As a resistance fighter in Poland during the war, the young Maria Papa Rostkowska participated in the rescue of Jews from the Warsaw Ghetto with her husband Ludwik Rostkowski. During the 1944 Warsaw Uprising, she was arrested and deported to the Auschwitz concentration camp, but managed to escape before reaching the fateful destination. At the Liberation, she received one of the highest Polish military distinctions: the Order of Virtuti Militari, in recognition of her actions.
Maria Papa Rostkowska, a recognized artist in Poland, first taught painting at the Academy of Fine Arts in Warsaw before pursuing her career in Paris in the late 1950s. Supported by Edouard Pignon, she frequented the artists of the New School of Paris, including Joan Miró, Sonia Delaunay, Hans Arp, Serge Poliakoff, Nina Kandinsky, Lucio Fontana, Wifredo Lam and Alberto Magnelli. Little by little, she chose sculpture to express an already asserted personality.
It was during this period that she met Gualtieri Papa di San Lazzaro, a gallery owner, writer, journalist and founder of the Revue XXe siècle, whom she married for a second marriage in 1958. The magazine played a key role in the development of the works of artists on the Parisian scene at the time, like other publications such as Verve or Cahiers d'Art. In this context, the couple welcomes many of the most important art historians of the 1950s and 1960s, including Alain Bosquet, Bernard Dorival, Pierre Restany, Alain Jouffroy, André Pieyre de Mandiargues Michel Ragon or Eugene Ionesco.
Pursuing her plastic research, Maria Papa Rostkowska finally turned to the direct cutting of marble after having worked for a time in Albisola terracotta and bronze. In the early 1970s, the artist left Paris and set up her studio in Italy, in the town of Pietrasanta, not far from Carrara.
From her years in Paris, Maria Papa Rostkowska kept tenuous links with many painters and sculptors.
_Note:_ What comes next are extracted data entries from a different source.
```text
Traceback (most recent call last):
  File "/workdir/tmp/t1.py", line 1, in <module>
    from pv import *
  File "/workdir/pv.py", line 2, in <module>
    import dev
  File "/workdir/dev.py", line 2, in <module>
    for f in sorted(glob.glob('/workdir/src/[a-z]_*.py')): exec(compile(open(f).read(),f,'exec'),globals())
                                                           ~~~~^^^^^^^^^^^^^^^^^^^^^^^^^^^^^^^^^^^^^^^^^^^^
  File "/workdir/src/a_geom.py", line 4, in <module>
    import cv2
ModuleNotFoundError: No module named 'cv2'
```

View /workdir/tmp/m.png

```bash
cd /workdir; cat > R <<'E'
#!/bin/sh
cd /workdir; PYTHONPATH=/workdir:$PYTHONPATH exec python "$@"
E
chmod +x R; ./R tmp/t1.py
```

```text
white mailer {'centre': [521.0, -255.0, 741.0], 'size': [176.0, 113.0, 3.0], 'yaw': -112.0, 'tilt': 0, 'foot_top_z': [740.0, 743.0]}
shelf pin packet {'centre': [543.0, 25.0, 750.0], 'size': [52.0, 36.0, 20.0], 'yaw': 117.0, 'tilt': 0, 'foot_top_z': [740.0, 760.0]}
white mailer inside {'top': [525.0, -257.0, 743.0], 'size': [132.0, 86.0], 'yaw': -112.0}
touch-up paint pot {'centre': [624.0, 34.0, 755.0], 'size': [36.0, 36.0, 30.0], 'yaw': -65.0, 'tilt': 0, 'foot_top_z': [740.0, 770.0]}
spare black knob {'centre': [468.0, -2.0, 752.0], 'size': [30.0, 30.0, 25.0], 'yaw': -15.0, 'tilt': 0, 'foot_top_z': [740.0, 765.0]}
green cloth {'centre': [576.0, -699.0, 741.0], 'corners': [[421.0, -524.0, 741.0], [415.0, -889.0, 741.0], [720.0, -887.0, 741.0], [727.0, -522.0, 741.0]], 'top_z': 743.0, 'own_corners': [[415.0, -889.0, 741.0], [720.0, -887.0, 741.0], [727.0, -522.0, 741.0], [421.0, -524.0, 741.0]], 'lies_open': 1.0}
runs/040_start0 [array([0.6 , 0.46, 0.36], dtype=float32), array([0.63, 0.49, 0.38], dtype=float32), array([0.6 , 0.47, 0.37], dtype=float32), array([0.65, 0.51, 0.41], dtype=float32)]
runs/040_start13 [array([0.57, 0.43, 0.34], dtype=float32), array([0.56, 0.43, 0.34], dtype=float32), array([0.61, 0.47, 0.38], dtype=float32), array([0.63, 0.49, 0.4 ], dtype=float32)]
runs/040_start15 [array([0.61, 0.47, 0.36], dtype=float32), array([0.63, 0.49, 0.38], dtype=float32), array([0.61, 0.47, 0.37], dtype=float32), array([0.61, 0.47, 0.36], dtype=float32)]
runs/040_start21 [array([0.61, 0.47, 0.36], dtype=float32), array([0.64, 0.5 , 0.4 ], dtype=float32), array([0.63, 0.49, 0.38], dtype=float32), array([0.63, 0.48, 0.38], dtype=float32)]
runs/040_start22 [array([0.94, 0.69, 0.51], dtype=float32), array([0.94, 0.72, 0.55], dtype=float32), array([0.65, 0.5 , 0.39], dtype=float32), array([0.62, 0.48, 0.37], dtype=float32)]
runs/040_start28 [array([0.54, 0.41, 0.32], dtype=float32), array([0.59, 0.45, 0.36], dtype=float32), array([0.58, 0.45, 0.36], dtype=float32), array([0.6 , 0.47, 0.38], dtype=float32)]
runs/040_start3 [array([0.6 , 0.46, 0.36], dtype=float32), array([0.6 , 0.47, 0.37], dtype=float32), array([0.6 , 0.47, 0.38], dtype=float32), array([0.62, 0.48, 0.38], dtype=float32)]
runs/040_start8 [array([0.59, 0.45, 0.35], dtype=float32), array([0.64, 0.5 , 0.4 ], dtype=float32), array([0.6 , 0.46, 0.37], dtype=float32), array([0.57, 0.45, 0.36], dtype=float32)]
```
Even though she worked alone, she knew how to surround herself with faithful artist friends who were real supporters throughout her life, such as Jean Arp or Marino Marini - who was her working companion - and with whom she corresponded for many years.
The pieces of the collection, which we present to you today, were for the most part offered to Maria Papa Rostkowska by the artists themselves and constitute in this sense much more than a selection of major graphic works of the 20th century. They are above all an evocation of the friendship and admiration that the artists of her time showed to this woman and artist with an extraordinary career.